Zakończono dochodzenie w sprawie 3 rozbojów, do których doszło na terenie Nowej Huty w Krakowie. Napastnik straszył pracowników sklepów i salonu fryzjerskiego, a następnie kradł pieniądze z kas. Nie od razu zorientowano się, że za kradzież odpowiada ta sama osoba. Na szczęście 33-letni mężczyzna odpowiedzialny za kradzieże jest już za kratami.

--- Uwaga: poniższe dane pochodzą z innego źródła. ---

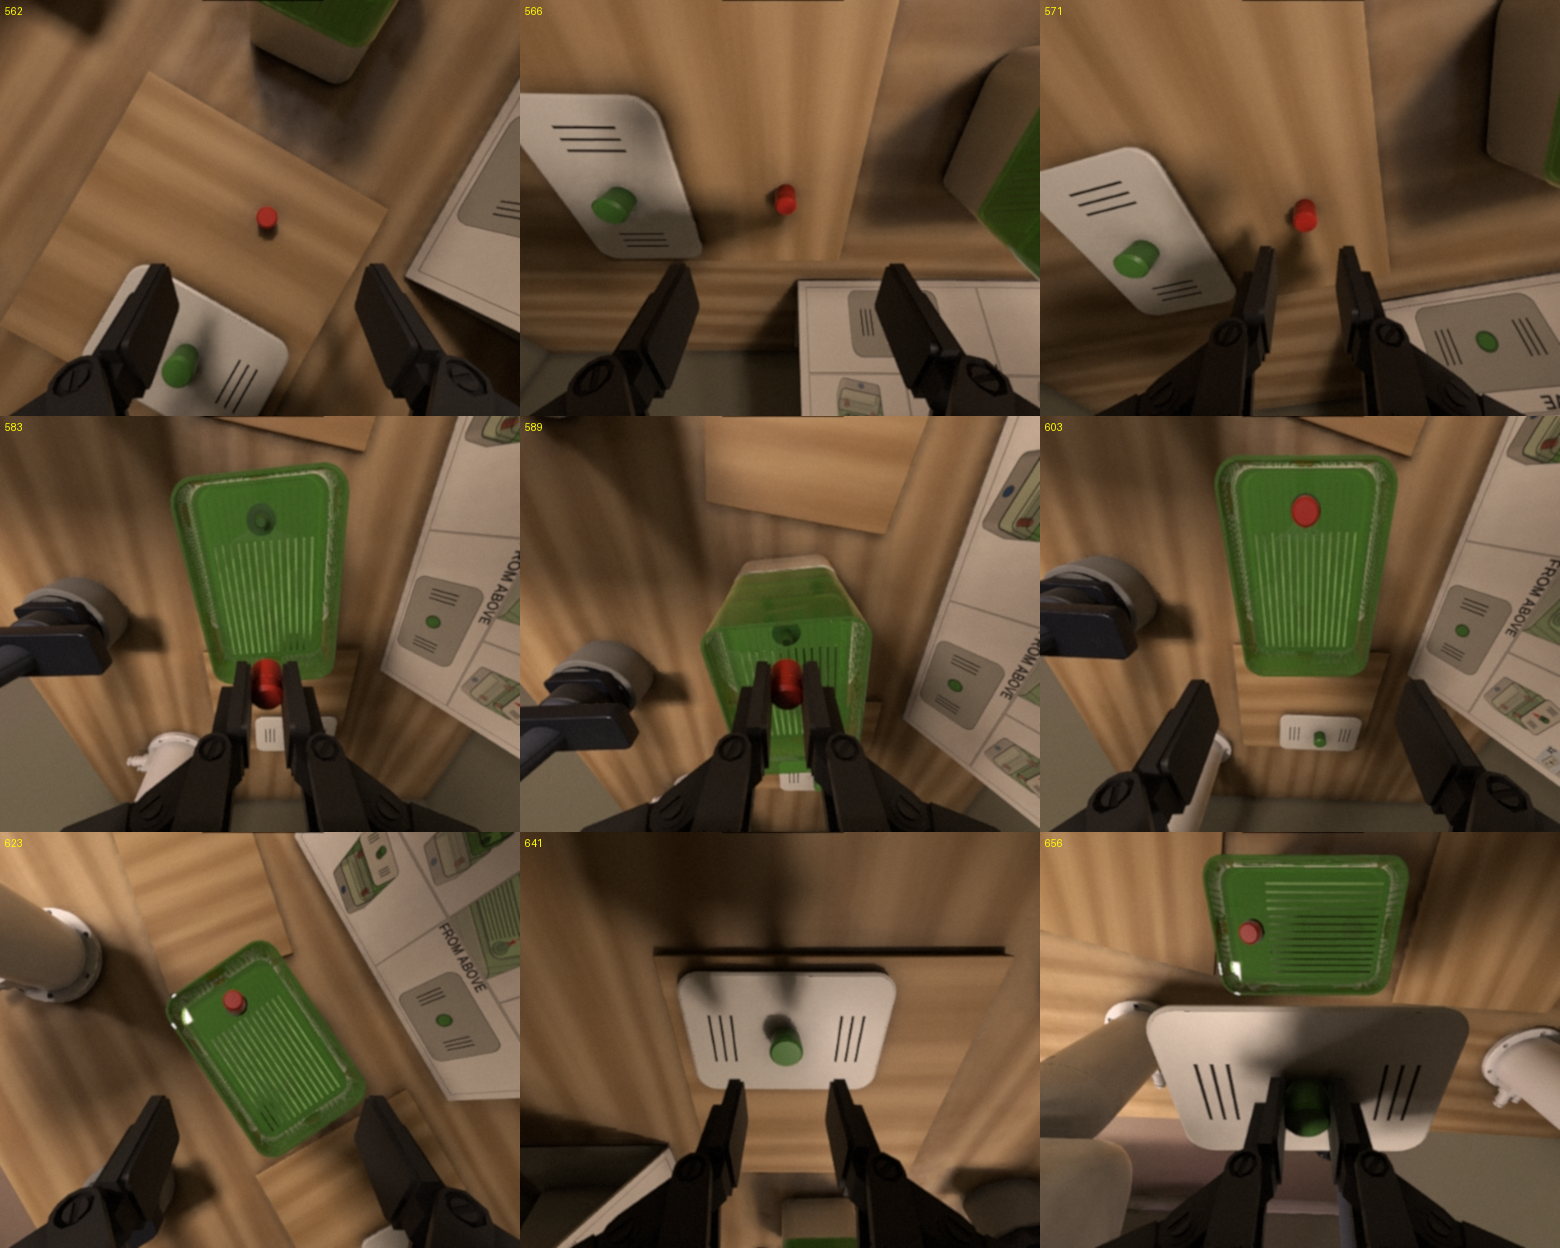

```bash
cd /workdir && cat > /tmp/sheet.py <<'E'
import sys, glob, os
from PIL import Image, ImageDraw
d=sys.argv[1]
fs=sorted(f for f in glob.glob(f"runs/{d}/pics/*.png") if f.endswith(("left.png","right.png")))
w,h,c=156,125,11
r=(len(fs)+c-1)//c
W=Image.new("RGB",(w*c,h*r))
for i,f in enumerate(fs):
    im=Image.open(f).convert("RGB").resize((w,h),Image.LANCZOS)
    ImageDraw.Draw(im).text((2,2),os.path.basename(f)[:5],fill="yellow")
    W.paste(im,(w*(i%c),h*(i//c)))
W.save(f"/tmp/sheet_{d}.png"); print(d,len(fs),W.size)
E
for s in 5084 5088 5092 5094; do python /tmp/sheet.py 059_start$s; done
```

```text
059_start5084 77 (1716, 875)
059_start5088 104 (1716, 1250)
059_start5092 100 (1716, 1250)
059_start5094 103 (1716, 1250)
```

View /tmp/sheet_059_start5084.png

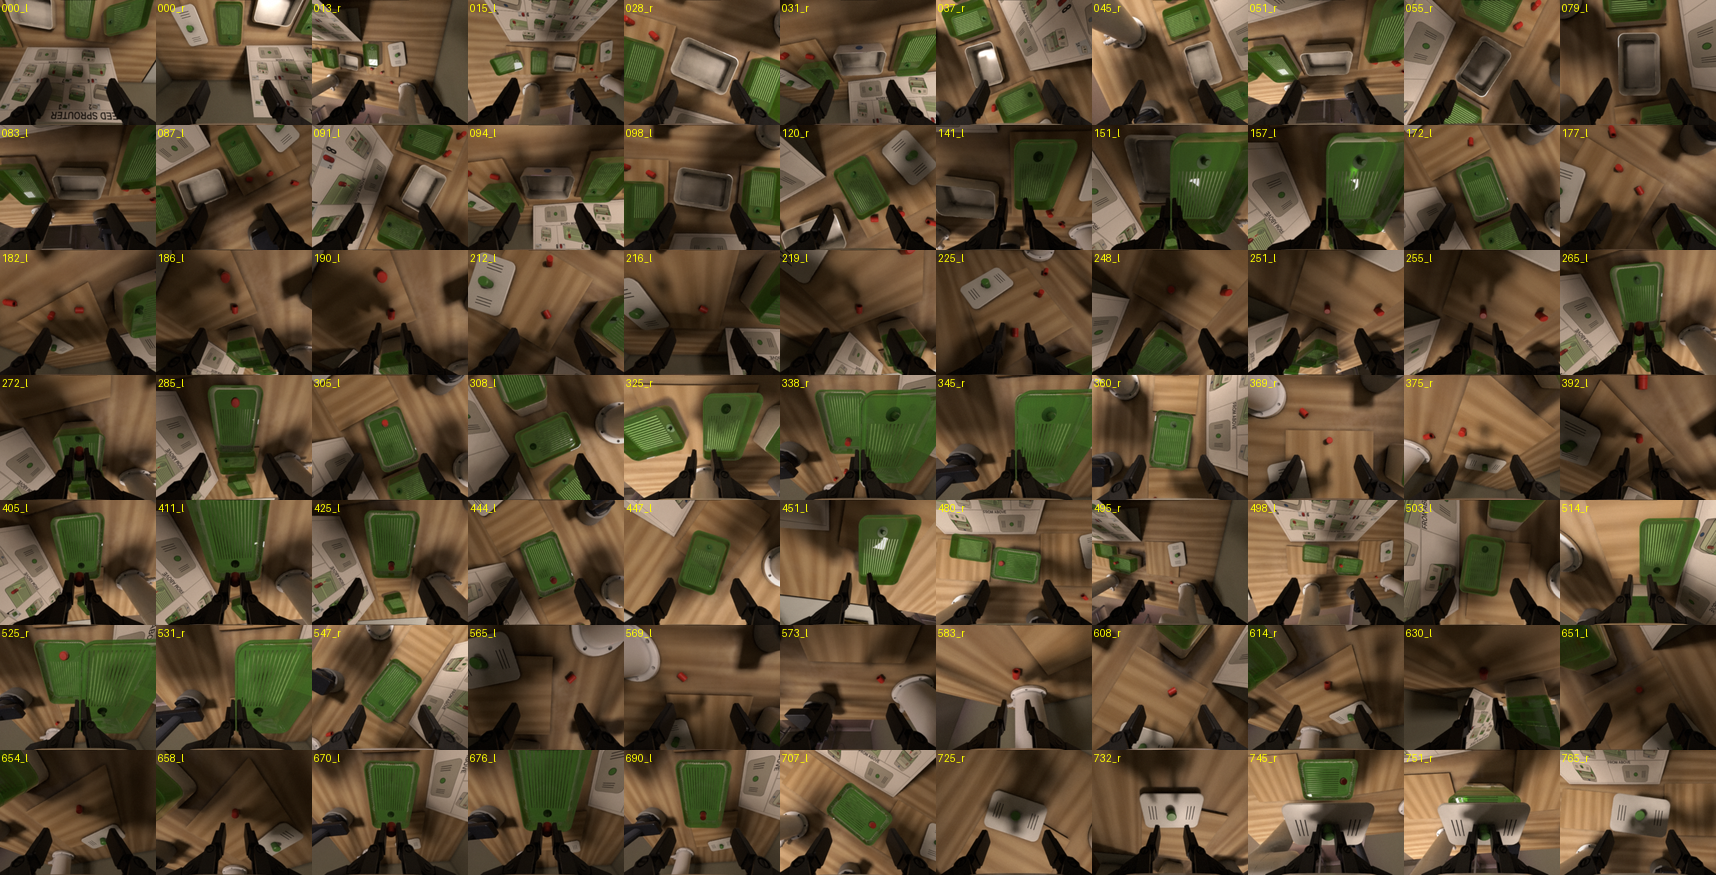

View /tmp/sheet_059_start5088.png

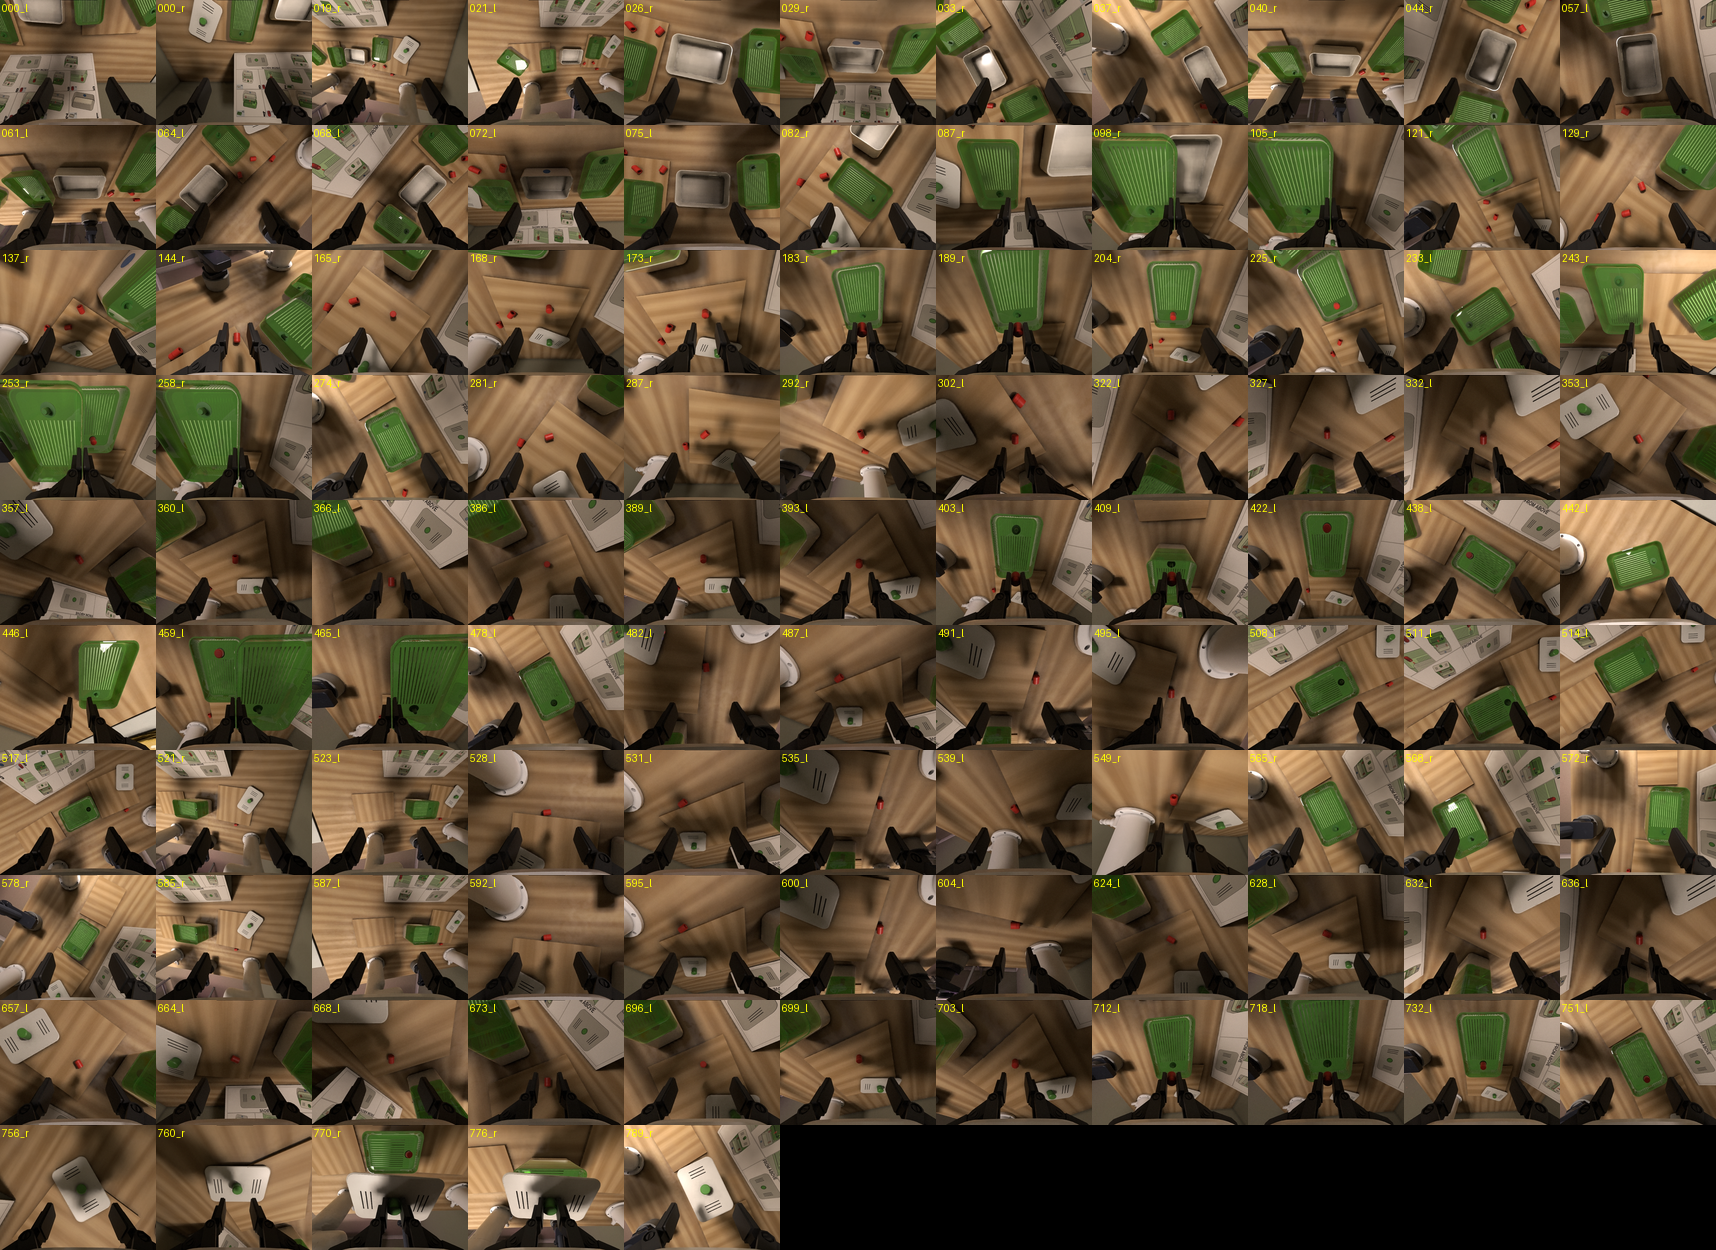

Niepokojące kradzieże w Nowej Hucie
Do pierwszej napaści doszło w jednej z piekarni w Nowej Hucie. Zamaskowany mężczyzna wkroczył do lokalu i zaczął grozić ekspedientce nożem. Wystraszona kobieta ustąpiła i mężczyzna ukradł z kasy około 3 tys. zł. Kolejny rozbój zgłosił właściciel sklepu z alkoholem. Tym razem ekspedientka stawiała opór, co skończyło się obrażeniami. Napastnik strzelił do kobiety z pistoletu na gumowe kule, raniąc jej ręce i nogi. Nie od razu zorientowano się, że za oba rozboje odpowiada jeden mężczyzna. Wątpliwości rozwiały się po trzeciej napaści, do której doszło w salonie fryzjerskim. Tym razem sprawca ukradł jedynie 300 zł. Funkcjonariusze ostatecznie wpadli na trop napastnika, którym okazał się 33-letni mężczyzna. Grozi mu do 12 lat więzienia. Obecnie przebywa w areszcie tymczasowym.